Our friend and former department chair Cecil Elliott had a way of cutting through the academic argle-bargle (i.e., obfuscatory crap), laying bare the essence of any issue at hand. That’s one of the qualities some of us most admired in him and, simultaneously, dreaded that any one of us might be its target; if so, it wouldn’t have been without cause. I can’t recall the first time I heard Cecil make this observation — varying the monotony — but I suspect it may have been an occasion not unlike my experience yesterday during the round of second-year reviews in ARCH272.
The students had been asked to design mid-sized mixed-use buildings on one of four Moorhead-Fargo inner-city sites; to create “neighborhoods” that outsiders might also enjoy visiting. These were team projects in which each student was assigned a site probably no larger than a half city block; of including (at least) housing and some commercial activity; and of coördinating their proposals within the team. In my comments, I observed (though they may already have made those observations among themselves) there are several comparable projects in the community which could have informed their own designs:
- Downtown Moorhead at Main Avenue and Fourth Street, an Urban Renewal area with a similar scale and program;
- A parking lot (I was about to say “vacant” but that’s not quite accurate; vacant and empty aren’t interchangeable) east of Renaissance Hall along N.P. Avenue in Fargo;
- The Roberts Street Commons project nearing completion at Roberts Street and Second Avenue, Fargo, again with a similar mix of apartments and retail;
- 220 West, an apartment building at North Tenth Street and Third Avenue (which includes no commercial space); and
- 300 Lime, occupying a half block at Eleventh Street North and Fourth Avenue (which also includes no commercial space).
These five projects span a fifteen-year period and are similar in bulk and footprint, even if they differ in program elements. And they offer important lessons to those second-year students I met Friday morning.
Nineteenth-century American cities played by a different set of rules than they have, say, since 1950, when government-sponsored Urban Renewal changed the character of our center cities and practically obliterated any rules which had shaped them prior to the Second World War. And while I use the word “rules”, there was no handbook furtively passed among owners, architects, and builders who created the colorful block fronts represented by this panoramic view of Broadway in downtown Fargo, taken about 1910. The “rules” were a kind of default, a broadly held pattern accepted by all concerned. If only we did have such a handbook.
A typical urban block front circa 1900, whether in Keokuk or Kalispell, was divided into 25-foot-wide building sites, usually set within the Jeffersonian grid of our westward Manifest Destiny. If they deviate, it is usually a reaction to topography, water courses, railway rights-of-way, or some other natural or human factor. Within this commercial cartesian grid, speculators responded to market forces (or attempted to capitalize and redirect those forces toward their own ends) with generally two- and three-story commercial fronts of brick and cast iron, accented with moderate amounts of wood and stone — depending on the community’s prior experience with fire.
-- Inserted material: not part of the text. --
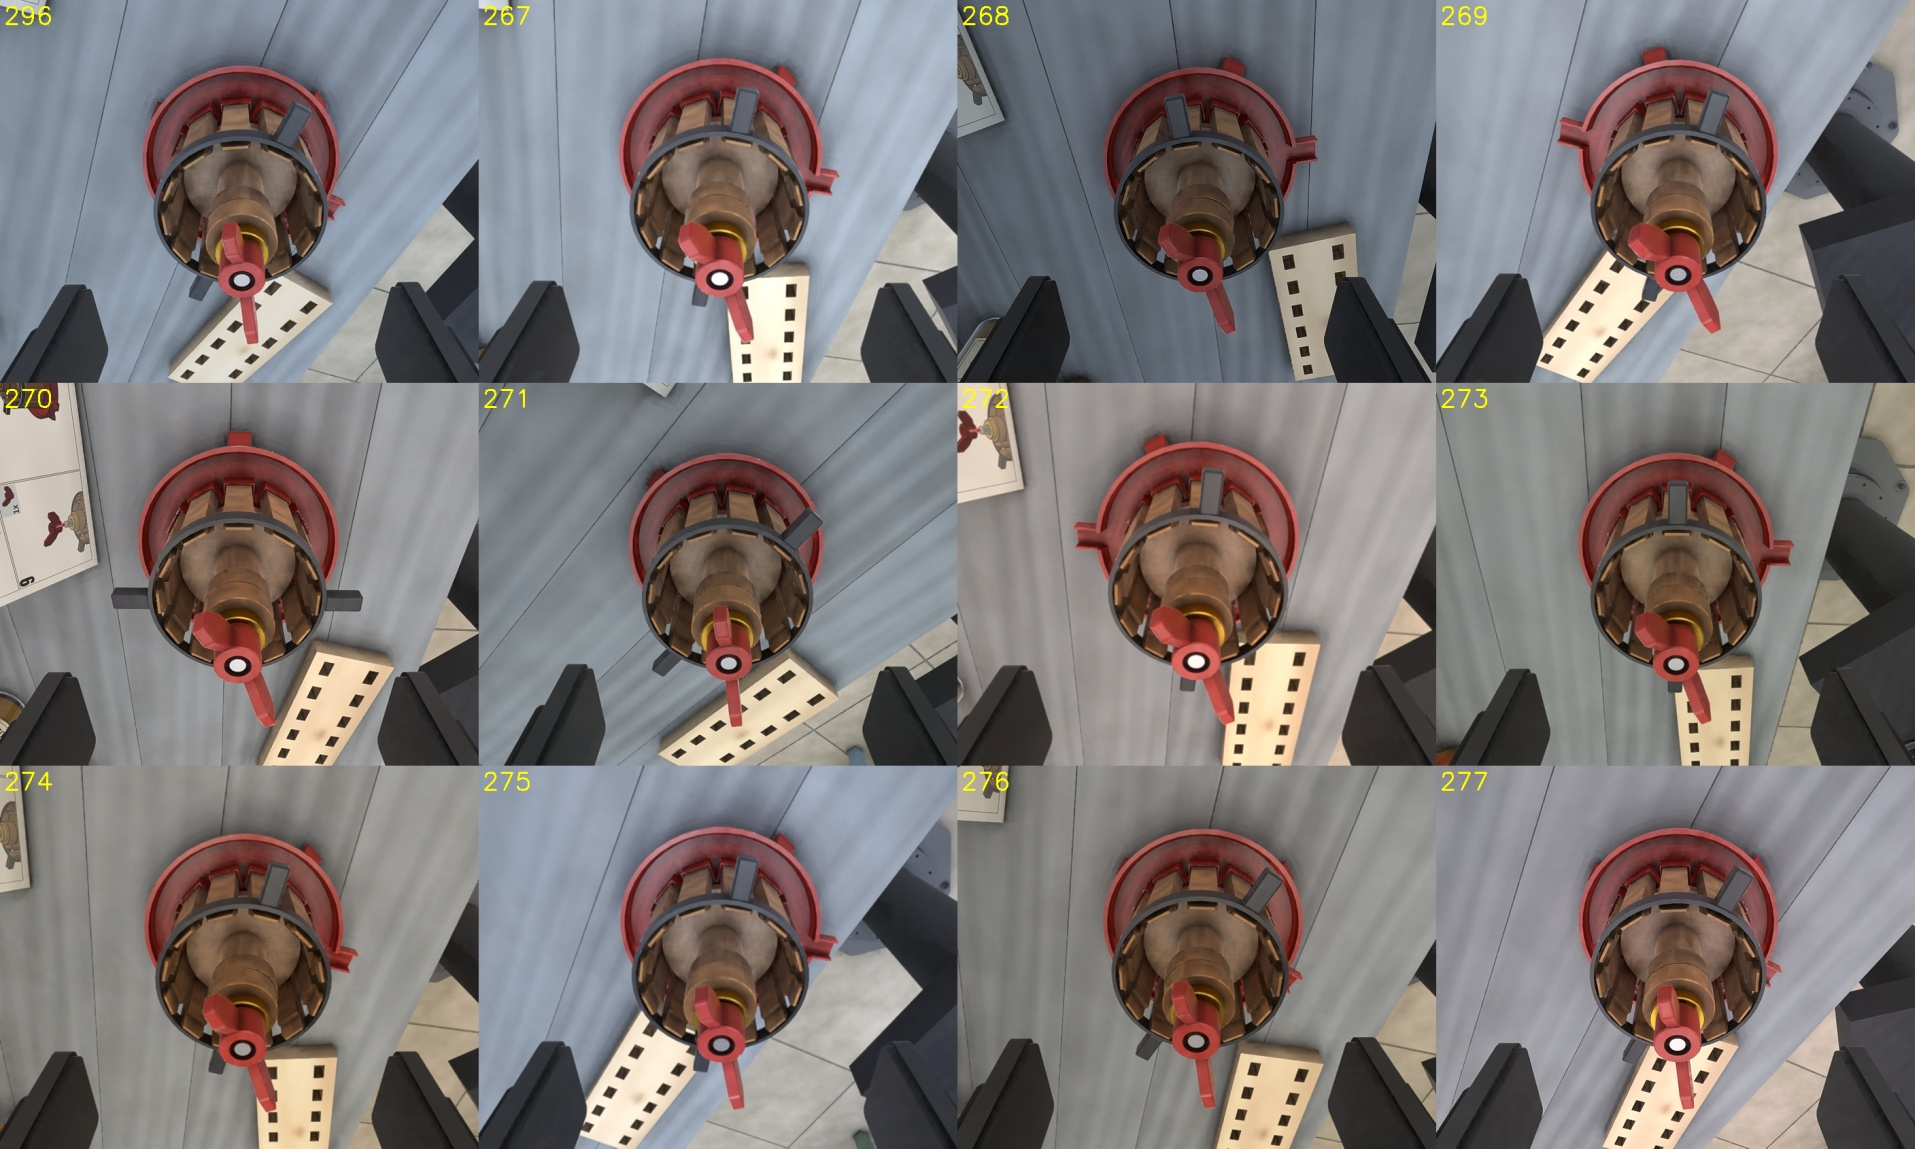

Architects or builders — in the 19th century there was little practical difference between them — satisfied the client’s desire for solutions which balanced stylistic expression with reasonable economy. Brick — uniform or multi-colored; smooth and textured; corbelled and coursed; laid in running bond, soldier courses, headers and stretchers, basket-weave and herringbone — accented with stone and/or terra cotta, and spanned with cast or wrought iron were the predominant material palette. Personal flourishes included at the very least personal or business names, dates, initials, personal, fraternal, or corporate symbols, and other ornamental touches. Floor heights varied within reasonable limits; the ceiling heights for a shallow 25-foot-wide store might differ from a deep 50-foot width, and were often guided by the length of a flight of stairs patrons would tolerate. The elements might vary, but the template remained fairly consistent, so it’s no wonder our Midwestern cities appear to have been variations upon a theme.
Now, safely beyond the bulldozer mentality of Urban Renewal, and well within the historic preservation mindset encouraged by the National Historic Preservation Act of 1966, Historic District ordinances often provide guidelines for the insertion of new buildings in historic fabric, hoping to achieve some degree of compatibility. There is where we are likely to find those rules — long after the fact and perhaps only a ouija-board-induced approximation of those 19th century “rules” we’d like to believe had been in effect at the time our great-grandparents walked those streets. Such guidelines, whether government- or self-imposed, might have shaped as readily a Main Street store front or the regeneration of a place as iconic as Potsdammer Platz in Berlin, and always with mixed results.
In Cecil Elliott’s terms, they had learned how to vary the monotony.

300 Lime in the foreground and 220 West in the center distance offer contrasting case studies in “varying the monotony”.
It’s highly likely I’ll have something else to offer on this topic, so be forewarned.